Na quarta-feira voltei ao trabalho e acabei a jantar com a Vanessa, num italiano ao pé de minha casa. A mesma pizza para ela, os mesmos tortellini com quatro queijos para mim. Se fosse tudo previsível como os nossos pratos preferidos – ou pelo menos se a Vanessa fosse tão previsível como a escolha das suas pizzas – eu era uma mulher mais feliz. Sei lá.

– Estive aqui a fazer uma lista dos possíveis candidatos a marido por interesse, na lógica duradoura da relação Passos-Portas.

– Mas houve muitas coisas chatas naquela relação. Tens a certeza que queres ir por aí? Chatices sobre chatices, humilhações públicas, desencontros.

– O que me interessa actualmente é a durabilidade. E está provado que o amor não é durável.

– Existem casos que provam o contrário.

– Comigo nunca aconteceu. E se calhar se a coligação fosse baseada num perfeito entendimento entre Passos e Portas não tinha durado tanto tempo. O interesse é que é o motor de um bom casamento.

– Pareces uma das piores personagens de Jane Austen a falar.

– A verdade está toda em Jane Austen. Toda a filosofia do amor ali está certa. Tudo o que veio depois foram só bacoradas.

Infelizmente havia nesta última frase da Vanessa alguma verdade. No século xix Jane Austen tinha fixado as normas do amor romântico, possível, aceitável, gerível. A começar pelo facto de Elizabeth Bennett só ter percebido o quanto amava Mr.

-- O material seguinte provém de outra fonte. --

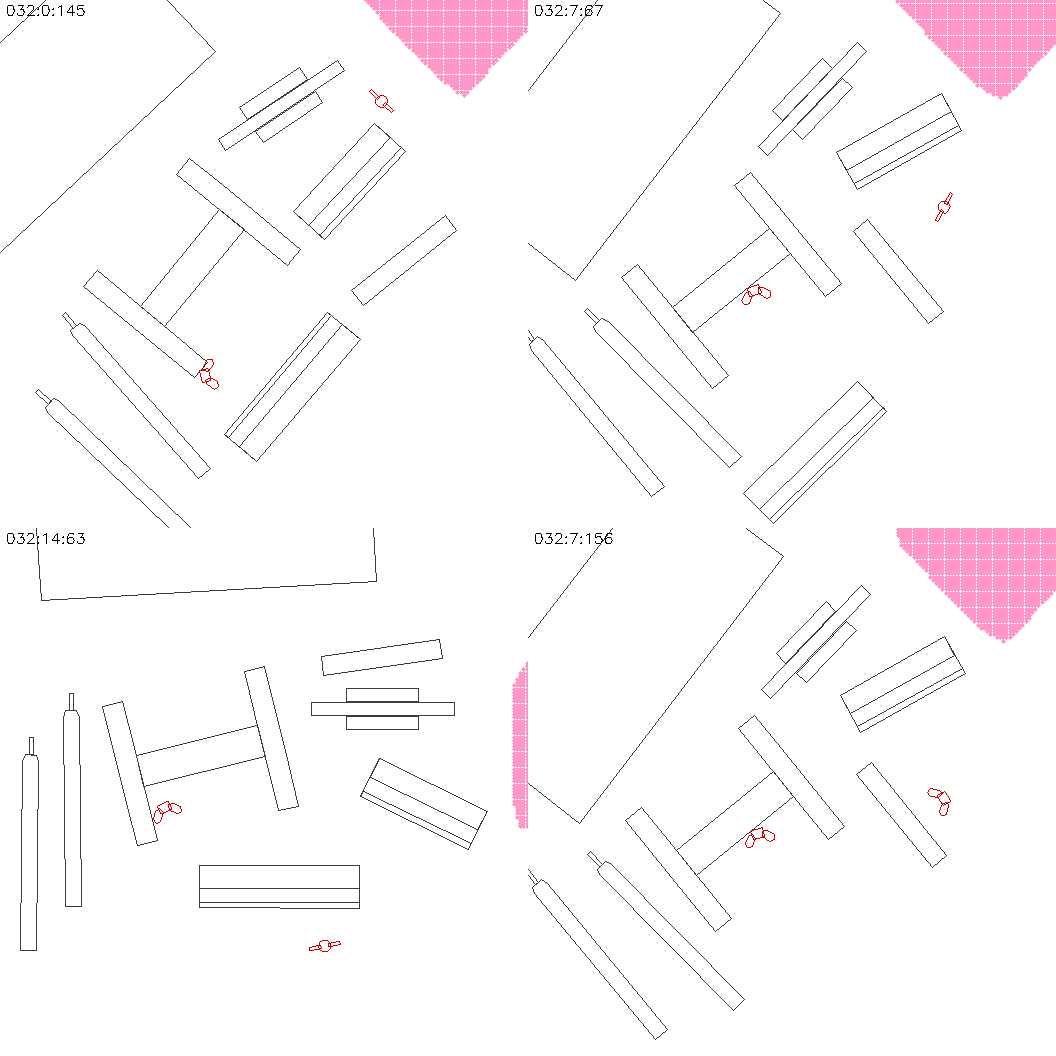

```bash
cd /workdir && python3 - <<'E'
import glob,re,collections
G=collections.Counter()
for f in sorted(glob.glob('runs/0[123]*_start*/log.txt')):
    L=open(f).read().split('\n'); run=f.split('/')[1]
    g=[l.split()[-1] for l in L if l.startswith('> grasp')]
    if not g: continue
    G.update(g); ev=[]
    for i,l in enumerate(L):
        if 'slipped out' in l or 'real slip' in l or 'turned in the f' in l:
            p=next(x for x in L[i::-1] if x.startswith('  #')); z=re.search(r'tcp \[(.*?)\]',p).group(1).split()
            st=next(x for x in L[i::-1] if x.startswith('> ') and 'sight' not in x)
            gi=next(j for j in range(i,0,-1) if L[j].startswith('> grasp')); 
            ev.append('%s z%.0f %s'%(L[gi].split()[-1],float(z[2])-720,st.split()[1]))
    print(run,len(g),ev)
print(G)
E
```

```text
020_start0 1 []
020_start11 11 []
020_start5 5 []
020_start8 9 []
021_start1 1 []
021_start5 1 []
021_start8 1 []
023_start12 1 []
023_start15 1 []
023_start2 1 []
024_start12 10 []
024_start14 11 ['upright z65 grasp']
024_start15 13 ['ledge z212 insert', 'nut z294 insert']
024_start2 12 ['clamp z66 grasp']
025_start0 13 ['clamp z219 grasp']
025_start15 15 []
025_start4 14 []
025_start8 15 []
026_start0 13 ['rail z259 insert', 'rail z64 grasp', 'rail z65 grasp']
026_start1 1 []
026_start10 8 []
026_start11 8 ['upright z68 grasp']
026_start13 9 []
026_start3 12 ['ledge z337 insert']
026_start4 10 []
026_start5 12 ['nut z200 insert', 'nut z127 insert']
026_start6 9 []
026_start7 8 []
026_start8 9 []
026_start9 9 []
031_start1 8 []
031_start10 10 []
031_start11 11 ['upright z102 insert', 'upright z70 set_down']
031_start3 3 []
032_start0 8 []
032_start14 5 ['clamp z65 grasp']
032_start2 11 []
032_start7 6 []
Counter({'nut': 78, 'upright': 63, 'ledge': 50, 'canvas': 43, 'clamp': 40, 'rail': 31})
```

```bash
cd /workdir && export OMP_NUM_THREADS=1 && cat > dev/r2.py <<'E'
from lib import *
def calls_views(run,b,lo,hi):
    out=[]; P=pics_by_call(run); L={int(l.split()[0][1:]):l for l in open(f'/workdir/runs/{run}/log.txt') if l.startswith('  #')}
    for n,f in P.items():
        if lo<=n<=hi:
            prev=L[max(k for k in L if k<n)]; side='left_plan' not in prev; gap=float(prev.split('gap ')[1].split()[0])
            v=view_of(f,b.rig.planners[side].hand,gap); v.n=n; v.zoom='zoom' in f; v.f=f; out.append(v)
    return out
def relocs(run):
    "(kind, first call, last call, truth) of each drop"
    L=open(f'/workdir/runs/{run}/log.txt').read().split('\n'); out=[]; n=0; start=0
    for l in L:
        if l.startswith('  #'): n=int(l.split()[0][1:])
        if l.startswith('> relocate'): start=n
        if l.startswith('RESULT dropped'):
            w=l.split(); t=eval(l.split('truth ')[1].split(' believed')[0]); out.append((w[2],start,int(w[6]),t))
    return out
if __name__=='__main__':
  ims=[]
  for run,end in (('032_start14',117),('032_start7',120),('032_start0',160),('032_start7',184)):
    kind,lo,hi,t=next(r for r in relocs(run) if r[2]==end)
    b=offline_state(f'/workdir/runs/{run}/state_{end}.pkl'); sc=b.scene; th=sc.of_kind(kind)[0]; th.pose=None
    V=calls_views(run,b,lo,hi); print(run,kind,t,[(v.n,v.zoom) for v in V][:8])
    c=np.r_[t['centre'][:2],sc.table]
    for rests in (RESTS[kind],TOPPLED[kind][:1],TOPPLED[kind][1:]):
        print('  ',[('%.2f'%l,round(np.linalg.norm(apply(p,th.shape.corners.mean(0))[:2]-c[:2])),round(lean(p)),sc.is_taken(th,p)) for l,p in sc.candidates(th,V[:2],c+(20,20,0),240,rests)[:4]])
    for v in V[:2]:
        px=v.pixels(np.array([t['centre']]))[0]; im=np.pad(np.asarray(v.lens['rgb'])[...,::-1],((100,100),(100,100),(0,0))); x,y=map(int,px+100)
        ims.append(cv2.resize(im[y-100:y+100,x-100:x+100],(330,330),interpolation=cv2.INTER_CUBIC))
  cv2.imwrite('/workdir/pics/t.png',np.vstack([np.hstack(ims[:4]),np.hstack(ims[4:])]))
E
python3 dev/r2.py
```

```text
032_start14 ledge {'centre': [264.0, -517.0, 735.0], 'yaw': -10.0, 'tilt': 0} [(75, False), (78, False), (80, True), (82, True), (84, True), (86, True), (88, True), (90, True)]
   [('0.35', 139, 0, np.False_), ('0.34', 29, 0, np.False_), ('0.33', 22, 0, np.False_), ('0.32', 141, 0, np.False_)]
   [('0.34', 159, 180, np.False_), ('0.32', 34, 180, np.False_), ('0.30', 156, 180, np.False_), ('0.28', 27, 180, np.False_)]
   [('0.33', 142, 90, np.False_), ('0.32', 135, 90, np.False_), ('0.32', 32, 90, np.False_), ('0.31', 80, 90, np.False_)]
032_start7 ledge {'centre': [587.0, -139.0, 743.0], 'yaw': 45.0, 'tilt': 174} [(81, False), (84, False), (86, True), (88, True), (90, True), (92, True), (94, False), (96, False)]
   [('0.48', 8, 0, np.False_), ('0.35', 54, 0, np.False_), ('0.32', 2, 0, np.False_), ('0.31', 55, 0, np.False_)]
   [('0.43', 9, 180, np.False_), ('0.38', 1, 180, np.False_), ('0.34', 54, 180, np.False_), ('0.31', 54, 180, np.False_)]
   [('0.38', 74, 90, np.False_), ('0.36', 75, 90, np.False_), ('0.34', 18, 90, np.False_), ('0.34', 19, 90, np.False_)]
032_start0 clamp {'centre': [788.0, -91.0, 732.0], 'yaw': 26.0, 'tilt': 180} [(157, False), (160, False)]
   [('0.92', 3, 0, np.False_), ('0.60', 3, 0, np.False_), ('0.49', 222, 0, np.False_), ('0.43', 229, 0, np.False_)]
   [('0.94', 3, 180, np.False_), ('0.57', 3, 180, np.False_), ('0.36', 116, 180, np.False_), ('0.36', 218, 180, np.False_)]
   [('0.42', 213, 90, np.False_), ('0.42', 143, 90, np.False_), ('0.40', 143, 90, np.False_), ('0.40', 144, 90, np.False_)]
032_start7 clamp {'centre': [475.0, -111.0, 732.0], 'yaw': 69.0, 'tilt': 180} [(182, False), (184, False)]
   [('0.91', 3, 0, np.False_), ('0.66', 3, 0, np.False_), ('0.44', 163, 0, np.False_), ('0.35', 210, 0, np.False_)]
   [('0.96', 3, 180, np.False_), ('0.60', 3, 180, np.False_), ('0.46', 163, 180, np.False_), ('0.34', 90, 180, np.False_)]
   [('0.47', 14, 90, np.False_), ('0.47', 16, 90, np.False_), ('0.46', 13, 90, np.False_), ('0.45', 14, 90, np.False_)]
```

Darcy depois de ter visto as suas imensas e gloriosas propriedades.

– Estava a pensar no Zé Manel.

– A pensar no Zé Manel para quê?

– Tu sabes que eu gosto muito do Zé Manel. Ele é um dos meus melhores amigos. Talvez fosse possível conseguir fazer um casamento com ele durar. Seria um casamento por interesse, claro. Mas o facto de ser o meu melhor amigo ajudava, não? Temos os mesmos objectivos de vida – um bocadinho como o Pedro e o Paulo – mas temos a vantagem de ser amigos.

-Casar com o melhor amigo? Queres que o teu marido seja o teu melhor amigo?

Três casamentos depois, tantos anos depois, tantos namorados depois e a Vanessa continuava a não perceber nada de nada.

– Qual é o mal de casar com o Zé Manel?

– Não se casam com os melhores amigos.

– Mas porquê?

No “Mansfield Park” Jane Austen dá a volta a esta situação. A heroína acaba casada com o melhor amigo. Mas a heroína não tem interesse nenhum.

– Apesar de tudo, Vanessa, eu acho que tu tens algum interesse. Mesmo para um casamento por interesse, só uma pessoa sem interesse nenhum casa com o melhor amigo. Não estás a perceber nada do que eu estou a dizer, pois não?

– Não.

– Então não vou explicar.
Os tortellini estavam tão bons que me senti por uns minutos muito feliz, Decidi que no próximo jantar explicaria melhor à Vanessa porque é que um casamento com o Zé Manel estaria condenado ao fracasso.